You might have heard about the controversy bubbling around whether or not there was any actual meat in the taco meat at a well-known chain. We regret to inform you that, while the chain bragged about their meat being 88% beef (seriously, they were proud of that... and it's still kind of up in the air as to whether or not the percentage of beef they claimed their meat contains is even true), there were other things in it that should make a ketonian cringe. Like oats, for example.

Behold:

Beef, Water, Seasoning [Isolated Oat Product, Salt, Chili Pepper, Onion Powder, Tomato Powder, Oats (Wheat), Soy Lecithin, Sugar, Spices, Maltodextrin, Soybean Oil (Anti-dusting Agent), Garlic Powder, Autolyzed Yeast Extract, Citric Acid, Caramel Color, Cocoa Powder (Processed With Alkali), Silicon Dioxide, Natural Flavors, Yeast, Modified Corn Starch, Natural Smoke Flavor], Salt, Sodium Phosphates. CONTAINS SOYBEANS, WHEAT

We don't know about you, but we are not excited about having to try and guess whether or not the meat on our plate is actually, you know, meat instead of some weird concoction of oats, soy, and silicon dioxide.

Hopefully, pulling back the curtain on some of these problems will help to highlight in your mind why eating fast food isn't good idea, and not just because we are ketonians, but because it's full of additives that are bad for everyone.

We would like to emphasize that these are just the things that have been publicly verified. There are many other claims that are also highly concerning. For example, there have been rumors for years that fast food chains regularly spray or soak their vegetables with either sugar water, or some kind of preservative concoction containing propelyne glycol (so much for that "healthier" fast food salad). While we could not find any solid verification of that, when considering that it took a lawsuit to get the admission about the presence of oats in the ground beef, we're giving that fast food salad the side-eye from now on.

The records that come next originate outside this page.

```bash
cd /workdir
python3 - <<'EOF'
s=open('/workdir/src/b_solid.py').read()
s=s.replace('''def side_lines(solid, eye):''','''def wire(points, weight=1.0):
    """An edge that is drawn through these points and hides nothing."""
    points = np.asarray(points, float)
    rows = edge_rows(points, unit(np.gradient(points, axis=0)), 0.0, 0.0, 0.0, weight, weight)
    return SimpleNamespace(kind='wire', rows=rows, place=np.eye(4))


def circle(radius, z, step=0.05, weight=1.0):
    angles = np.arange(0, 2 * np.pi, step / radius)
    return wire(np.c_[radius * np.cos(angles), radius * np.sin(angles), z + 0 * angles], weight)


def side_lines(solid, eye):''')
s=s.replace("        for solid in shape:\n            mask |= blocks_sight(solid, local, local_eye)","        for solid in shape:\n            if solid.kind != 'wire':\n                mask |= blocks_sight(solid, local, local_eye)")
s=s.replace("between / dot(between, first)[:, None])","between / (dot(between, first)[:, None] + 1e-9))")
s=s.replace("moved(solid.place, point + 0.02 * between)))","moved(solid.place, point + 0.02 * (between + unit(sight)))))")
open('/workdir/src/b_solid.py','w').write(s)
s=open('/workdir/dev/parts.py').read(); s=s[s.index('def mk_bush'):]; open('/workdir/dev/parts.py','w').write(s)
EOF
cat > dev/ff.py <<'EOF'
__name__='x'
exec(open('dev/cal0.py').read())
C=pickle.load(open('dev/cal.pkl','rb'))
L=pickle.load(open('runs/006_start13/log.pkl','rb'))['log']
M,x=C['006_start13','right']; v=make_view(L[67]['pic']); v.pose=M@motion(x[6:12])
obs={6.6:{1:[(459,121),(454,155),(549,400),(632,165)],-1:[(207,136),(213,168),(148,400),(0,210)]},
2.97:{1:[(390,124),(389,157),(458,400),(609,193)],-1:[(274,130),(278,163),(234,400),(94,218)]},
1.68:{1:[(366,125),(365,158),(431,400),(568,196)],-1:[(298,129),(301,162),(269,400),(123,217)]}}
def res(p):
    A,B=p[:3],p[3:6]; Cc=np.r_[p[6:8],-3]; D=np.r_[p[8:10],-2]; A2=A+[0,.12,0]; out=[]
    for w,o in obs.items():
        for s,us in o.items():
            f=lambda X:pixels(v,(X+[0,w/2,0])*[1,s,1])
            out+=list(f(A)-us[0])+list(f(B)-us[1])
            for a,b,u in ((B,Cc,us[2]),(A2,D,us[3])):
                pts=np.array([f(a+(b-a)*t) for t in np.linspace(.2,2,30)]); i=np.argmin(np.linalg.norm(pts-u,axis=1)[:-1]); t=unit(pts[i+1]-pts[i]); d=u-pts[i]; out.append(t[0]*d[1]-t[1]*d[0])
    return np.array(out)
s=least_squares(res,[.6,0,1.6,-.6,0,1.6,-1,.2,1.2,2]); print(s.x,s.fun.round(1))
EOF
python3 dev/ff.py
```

Another concerning fact that we do know is that most of these places are cooking their foods in highly inflammatory soybean or vegetable oils, some or all of which are at least partially hydrogenated (i.e., trans fats). We also know that there is a high risk of cross contamination at fast food establishments, because many foods are heated in the same oil as those breaded items that are deep fried. These facts, by themselves, should be enough of a red flag to at least give you pause before you place your order.

We've mentioned before that ingredients matter and we should largely be eating real food. Sometimes it can be a challenge, and even the members of our team are guilty of grabbing an egg and sausage patty or some lunch meat and cheese from one of these establishments. But at the very least, we encourage you to avoid the fast food drive thru and counter as much as possible, as frequent consumption of these kinds of frankenfoods can seriously hinder progress and be deleterious to maintaining good health.

Part of making good keto decisions means we have to sacrifice a measure of convenience, and much as it pains most of us to admit it, for the average ketonian this probably means fast food is largely out. What can you eat at that fast food joint? The answer to that really depends on you. Whatever your decision, make it an informed one.